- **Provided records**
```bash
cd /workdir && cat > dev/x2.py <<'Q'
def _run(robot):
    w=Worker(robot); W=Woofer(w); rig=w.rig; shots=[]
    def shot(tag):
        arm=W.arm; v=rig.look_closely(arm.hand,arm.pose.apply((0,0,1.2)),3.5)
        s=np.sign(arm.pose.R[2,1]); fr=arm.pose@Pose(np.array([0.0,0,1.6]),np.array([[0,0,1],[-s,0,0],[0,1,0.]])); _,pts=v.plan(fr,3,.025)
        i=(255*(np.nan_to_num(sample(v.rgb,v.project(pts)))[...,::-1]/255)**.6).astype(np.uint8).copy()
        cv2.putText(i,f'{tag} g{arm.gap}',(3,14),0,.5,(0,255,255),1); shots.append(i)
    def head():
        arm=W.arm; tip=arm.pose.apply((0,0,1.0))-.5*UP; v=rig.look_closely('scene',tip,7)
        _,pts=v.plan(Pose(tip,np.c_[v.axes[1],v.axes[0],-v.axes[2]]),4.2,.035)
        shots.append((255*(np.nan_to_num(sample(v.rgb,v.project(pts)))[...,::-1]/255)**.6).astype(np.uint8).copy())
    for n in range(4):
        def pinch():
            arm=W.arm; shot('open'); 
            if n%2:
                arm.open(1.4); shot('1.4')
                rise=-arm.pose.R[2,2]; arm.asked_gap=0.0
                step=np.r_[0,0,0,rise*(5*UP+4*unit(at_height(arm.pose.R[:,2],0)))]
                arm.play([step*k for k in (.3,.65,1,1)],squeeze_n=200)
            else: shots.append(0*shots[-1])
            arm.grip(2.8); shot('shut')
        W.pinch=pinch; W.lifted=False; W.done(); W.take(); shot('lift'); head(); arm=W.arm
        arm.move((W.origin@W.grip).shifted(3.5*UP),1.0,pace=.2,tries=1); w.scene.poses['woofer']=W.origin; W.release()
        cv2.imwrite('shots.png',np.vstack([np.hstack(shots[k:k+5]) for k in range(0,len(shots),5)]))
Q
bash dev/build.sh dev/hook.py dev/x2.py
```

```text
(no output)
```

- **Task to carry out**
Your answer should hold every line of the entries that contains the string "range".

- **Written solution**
    for n in range(4):
        cv2.imwrite('shots.png',np.vstack([np.hstack(shots[k:k+5]) for k in range(0,len(shots),5)]))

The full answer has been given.